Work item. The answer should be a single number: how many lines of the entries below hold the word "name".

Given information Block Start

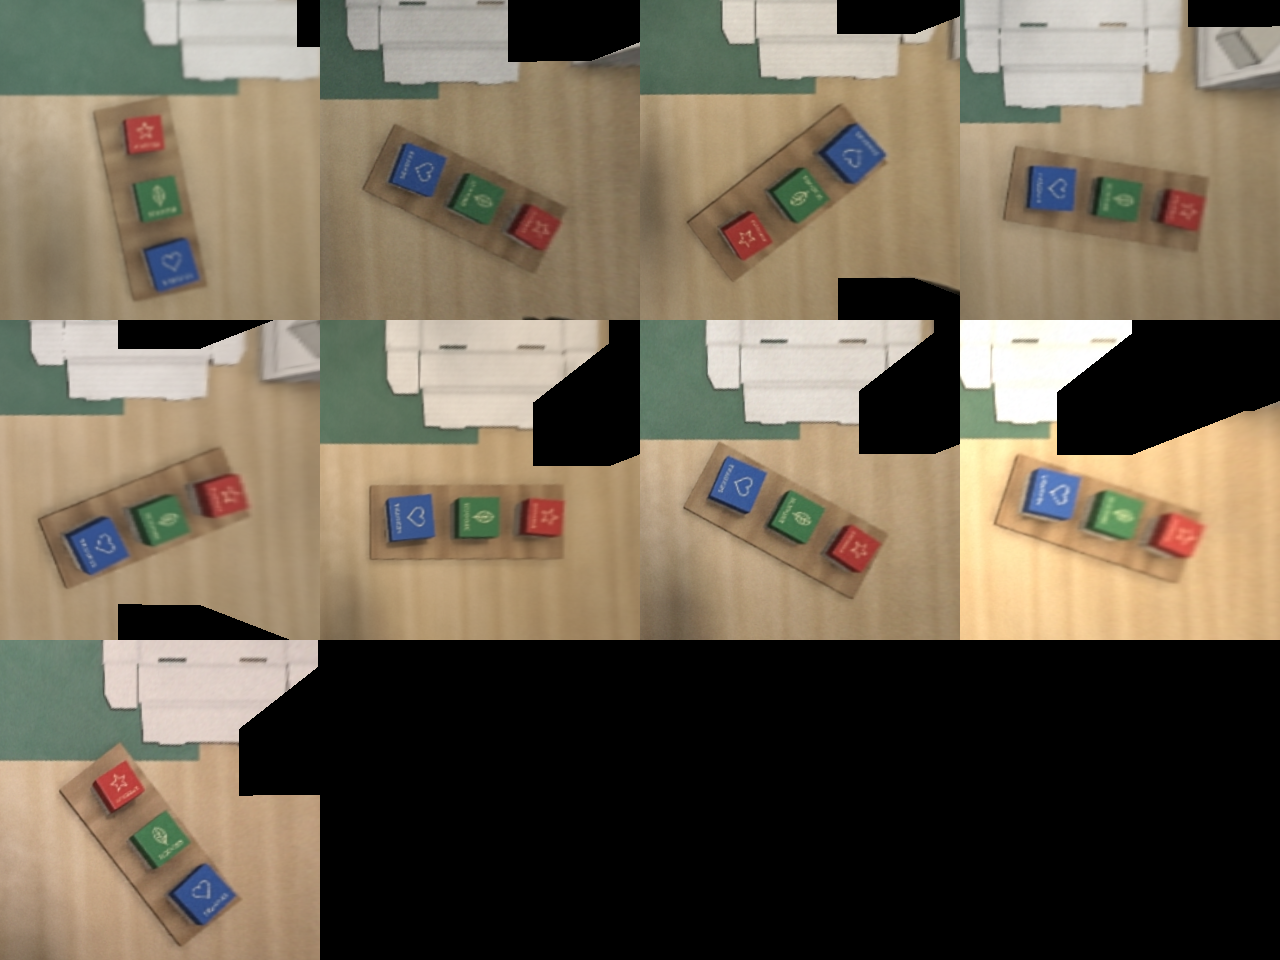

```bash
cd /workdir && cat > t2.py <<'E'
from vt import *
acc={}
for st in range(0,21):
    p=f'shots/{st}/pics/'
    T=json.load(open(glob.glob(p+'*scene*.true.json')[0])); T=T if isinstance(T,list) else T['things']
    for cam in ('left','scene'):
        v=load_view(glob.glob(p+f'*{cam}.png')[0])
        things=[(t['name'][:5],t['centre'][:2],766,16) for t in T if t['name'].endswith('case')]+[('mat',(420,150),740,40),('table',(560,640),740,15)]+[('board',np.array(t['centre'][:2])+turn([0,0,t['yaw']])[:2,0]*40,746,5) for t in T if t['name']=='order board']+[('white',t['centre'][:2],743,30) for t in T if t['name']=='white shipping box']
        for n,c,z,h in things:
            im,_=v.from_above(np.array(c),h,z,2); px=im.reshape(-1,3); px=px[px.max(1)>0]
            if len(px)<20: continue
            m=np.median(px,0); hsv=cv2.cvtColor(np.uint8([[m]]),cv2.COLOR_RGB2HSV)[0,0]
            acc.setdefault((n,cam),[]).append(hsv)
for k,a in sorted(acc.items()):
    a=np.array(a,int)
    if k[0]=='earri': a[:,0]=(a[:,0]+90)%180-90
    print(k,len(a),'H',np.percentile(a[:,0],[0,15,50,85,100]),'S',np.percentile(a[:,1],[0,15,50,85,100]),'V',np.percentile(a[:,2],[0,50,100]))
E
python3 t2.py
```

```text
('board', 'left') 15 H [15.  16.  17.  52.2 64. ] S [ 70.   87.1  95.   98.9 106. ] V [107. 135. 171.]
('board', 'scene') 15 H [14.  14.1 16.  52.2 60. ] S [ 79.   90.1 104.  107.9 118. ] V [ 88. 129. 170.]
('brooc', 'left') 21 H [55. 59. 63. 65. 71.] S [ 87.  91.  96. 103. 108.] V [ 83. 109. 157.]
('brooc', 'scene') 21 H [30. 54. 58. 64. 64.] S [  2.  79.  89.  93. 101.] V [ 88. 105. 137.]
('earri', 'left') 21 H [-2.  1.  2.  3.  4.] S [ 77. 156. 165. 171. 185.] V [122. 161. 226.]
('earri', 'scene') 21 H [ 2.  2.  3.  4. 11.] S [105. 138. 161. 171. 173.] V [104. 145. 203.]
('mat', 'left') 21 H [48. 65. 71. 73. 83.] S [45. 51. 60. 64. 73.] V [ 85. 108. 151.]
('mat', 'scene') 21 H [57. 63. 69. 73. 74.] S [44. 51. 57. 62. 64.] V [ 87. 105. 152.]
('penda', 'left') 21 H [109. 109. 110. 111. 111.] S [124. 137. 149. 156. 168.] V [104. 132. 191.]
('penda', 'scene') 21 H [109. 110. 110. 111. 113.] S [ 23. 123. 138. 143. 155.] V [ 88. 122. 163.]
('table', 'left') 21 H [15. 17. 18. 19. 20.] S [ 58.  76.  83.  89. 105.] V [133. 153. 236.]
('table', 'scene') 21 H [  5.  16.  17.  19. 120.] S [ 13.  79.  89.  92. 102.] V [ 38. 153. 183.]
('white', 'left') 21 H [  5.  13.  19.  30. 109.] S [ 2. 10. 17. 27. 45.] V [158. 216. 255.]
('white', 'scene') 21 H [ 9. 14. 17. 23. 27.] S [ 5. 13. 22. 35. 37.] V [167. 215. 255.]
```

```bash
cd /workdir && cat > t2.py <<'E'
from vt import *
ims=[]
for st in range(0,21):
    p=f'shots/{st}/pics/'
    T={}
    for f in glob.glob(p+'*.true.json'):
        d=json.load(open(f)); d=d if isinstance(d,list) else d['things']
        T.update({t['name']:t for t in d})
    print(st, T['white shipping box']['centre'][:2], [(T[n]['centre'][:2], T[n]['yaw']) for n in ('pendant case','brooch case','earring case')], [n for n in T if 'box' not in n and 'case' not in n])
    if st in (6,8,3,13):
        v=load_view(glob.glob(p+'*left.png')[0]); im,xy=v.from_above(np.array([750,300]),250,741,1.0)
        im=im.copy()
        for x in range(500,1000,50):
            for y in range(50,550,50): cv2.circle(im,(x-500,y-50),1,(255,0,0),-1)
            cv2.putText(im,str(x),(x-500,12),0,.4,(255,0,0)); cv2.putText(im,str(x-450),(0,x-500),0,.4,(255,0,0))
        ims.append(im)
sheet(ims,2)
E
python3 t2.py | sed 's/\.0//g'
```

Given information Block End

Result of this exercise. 2